La sentence de C-Condem est à prendre au pied de la lettre. Au premier trimestre 2020, 40% de la population active équatorienne se retrouve au chômage. Les communautés de cueilleurs artisanaux, de pêcheurs et de petits commerçants des zones côtières n’ont pas pu travailler durant cinquante jours et ont fait face à une véritable crise de la faim. L’association Zanaka de Madagascar témoigne quant à elle que la totalité de la population malgache est touchée par la crise. Les prix des produits de première nécessité ont flambé et, parallèlement, la plupart des malgaches ont perdu leur emploi. Les villageois sont confinés, sans revenus, avec une aide insuffisante ou sans aide du tout. La dénutrition est la conséquence directe de cette situation chaotique et les enfants en sont les premières victimes. La fermeture des écoles déclenche une carence supplémentaire : une carence éducative. De nombreux villageois connaissent l’angoisse du jour-même et souffrent de dépression nerveuse. Ce récit malgache fait figure d’exemple ; il témoigne d’une réalité vécue dans de trop nombreux pays. Dans ceux-ci, la crise économique due au confinement et incarnée par un chômage de masse est amplifiée par le fait que les diasporas, installées dans des pays également confinés et touchés par la crise, ne peuvent plus adresser aux familles restées au pays l’aide financière qu’elles adressent habituellement. 

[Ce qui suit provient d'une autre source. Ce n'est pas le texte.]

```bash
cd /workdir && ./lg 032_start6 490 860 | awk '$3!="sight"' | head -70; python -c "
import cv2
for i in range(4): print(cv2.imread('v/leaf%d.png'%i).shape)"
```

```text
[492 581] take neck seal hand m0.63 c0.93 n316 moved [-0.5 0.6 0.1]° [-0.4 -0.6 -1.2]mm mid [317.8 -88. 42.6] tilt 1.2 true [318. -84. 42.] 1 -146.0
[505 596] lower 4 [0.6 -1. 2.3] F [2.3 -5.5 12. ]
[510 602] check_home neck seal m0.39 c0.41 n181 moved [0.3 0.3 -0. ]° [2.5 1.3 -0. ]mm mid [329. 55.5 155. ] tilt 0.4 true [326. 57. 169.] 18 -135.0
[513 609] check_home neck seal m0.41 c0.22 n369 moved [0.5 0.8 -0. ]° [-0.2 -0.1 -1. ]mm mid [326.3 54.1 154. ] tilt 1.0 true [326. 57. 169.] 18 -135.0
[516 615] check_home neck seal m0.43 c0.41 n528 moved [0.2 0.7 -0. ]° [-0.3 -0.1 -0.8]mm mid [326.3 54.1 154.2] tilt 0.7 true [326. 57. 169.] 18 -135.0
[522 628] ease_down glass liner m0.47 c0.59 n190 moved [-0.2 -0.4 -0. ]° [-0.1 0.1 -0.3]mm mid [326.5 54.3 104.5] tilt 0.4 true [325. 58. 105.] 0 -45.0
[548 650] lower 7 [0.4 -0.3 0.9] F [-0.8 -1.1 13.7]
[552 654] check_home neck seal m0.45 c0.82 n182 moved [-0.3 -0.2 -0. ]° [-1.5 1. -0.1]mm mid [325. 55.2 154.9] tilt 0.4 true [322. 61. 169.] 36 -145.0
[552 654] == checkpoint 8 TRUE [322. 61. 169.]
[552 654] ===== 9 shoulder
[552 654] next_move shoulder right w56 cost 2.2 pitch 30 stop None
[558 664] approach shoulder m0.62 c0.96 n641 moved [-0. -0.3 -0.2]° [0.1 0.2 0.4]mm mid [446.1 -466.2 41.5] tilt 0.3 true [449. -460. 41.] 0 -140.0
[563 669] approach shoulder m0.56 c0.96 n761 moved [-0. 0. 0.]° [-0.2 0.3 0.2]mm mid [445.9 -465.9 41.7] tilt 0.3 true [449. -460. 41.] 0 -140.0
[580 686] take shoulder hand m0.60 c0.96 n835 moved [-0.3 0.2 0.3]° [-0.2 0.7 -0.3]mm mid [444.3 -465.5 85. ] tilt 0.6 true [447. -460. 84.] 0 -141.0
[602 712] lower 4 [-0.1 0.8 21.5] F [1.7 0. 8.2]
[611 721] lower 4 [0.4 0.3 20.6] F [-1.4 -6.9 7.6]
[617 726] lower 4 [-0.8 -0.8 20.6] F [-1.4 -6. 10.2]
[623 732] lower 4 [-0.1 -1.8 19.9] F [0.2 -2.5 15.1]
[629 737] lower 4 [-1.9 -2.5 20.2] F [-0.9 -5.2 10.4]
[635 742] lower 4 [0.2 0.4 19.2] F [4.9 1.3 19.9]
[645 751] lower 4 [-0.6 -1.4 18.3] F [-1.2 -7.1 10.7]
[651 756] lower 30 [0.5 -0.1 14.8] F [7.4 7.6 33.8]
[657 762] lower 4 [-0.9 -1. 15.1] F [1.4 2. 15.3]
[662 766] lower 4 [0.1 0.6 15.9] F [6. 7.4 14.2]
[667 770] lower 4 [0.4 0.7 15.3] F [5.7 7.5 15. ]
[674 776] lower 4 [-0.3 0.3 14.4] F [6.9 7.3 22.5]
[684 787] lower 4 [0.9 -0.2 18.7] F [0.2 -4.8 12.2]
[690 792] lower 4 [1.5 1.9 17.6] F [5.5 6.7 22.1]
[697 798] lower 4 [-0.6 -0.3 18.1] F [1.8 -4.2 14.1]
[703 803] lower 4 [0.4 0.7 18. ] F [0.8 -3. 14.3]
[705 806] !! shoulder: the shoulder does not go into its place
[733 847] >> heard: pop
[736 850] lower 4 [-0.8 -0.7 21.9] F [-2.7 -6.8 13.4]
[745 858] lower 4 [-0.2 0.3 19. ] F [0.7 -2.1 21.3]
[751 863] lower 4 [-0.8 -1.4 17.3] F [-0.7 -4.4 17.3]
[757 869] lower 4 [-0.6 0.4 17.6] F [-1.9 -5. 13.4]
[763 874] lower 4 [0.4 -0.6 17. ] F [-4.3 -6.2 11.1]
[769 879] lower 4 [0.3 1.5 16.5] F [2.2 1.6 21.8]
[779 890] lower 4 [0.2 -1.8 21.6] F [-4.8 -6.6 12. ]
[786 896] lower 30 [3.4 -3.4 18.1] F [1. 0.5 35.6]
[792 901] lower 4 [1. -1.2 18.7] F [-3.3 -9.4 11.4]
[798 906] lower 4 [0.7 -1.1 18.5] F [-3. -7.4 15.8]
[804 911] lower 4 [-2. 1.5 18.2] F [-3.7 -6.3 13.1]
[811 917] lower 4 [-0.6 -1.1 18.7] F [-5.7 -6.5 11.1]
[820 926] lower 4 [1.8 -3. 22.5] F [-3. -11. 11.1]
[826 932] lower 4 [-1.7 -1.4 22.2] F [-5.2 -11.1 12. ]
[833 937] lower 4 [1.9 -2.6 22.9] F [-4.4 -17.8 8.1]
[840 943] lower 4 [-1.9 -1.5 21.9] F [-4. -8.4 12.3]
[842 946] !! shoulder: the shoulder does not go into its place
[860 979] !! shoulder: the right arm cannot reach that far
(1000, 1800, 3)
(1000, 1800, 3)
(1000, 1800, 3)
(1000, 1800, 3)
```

Une solidarité aux visages multiples

Face à cette crise sanitaire sans précédent, la solidarité s’est organisée dans l’urgence. Sur le front de la santé bien sûr, mais aussi de la sécurité alimentaire, l’accès à l’éducation et le soutien psychologique, des actions tous azimuts se déploient aussitôt. Le soutien du Secours populaire est alors crucial, ainsi que la nécessité de demeurer présent, sur le long terme, auprès des partenaires pour construire des lendemains plus sereins.

Des hôpitaux insuffisamment équipés et des professionnels de santé débordés face à la pandémie : dans les témoignages des partenaires du SPF, à quelque endroit du monde, saille ce constat sans appel. Aussi, de nombreuses actions consistent en l’équipement d’établissements de santé en matériel médical. Au Bangladesh par exemple, un projet impulsé par GK Savar consiste en la mise en place d’hôpitaux de campagne, la formation et l’équipement de personnels de santé, la distribution de tests et de matériel de protection.

De nombreuses actions de prévention sanitaire ont été impulsées. Ainsi, au Mozambique, l’association AMPDC a constitué et formé 40 comités de santé pour sensibiliser les communautés à la Covid-19. Ceux-ci ont pu distribuer du matériel de prévention (savons, seaux avec robinet pour le nettoyage des mains et masques) aux femmes et aux écoles tandis qu’une vaste campagne de prévention par voie radiophonique a été mise en place. Au Salvador, c’est directement au domicile des familles que les membres de l’association Provida se sont rendus afin de délivrer des colis alimentaires en même temps que les conseils sanitaires de base. Pourvoir en nourriture et en produits d’hygiène des milliers de famille : cet acte élémentaire, ce geste universel et vital, a occupé tous les partenaires du Secours populaire, aux quatre coins de la planète, durant les mois de confinement qui ont mis tant de familles dans le désarroi et la pauvreté.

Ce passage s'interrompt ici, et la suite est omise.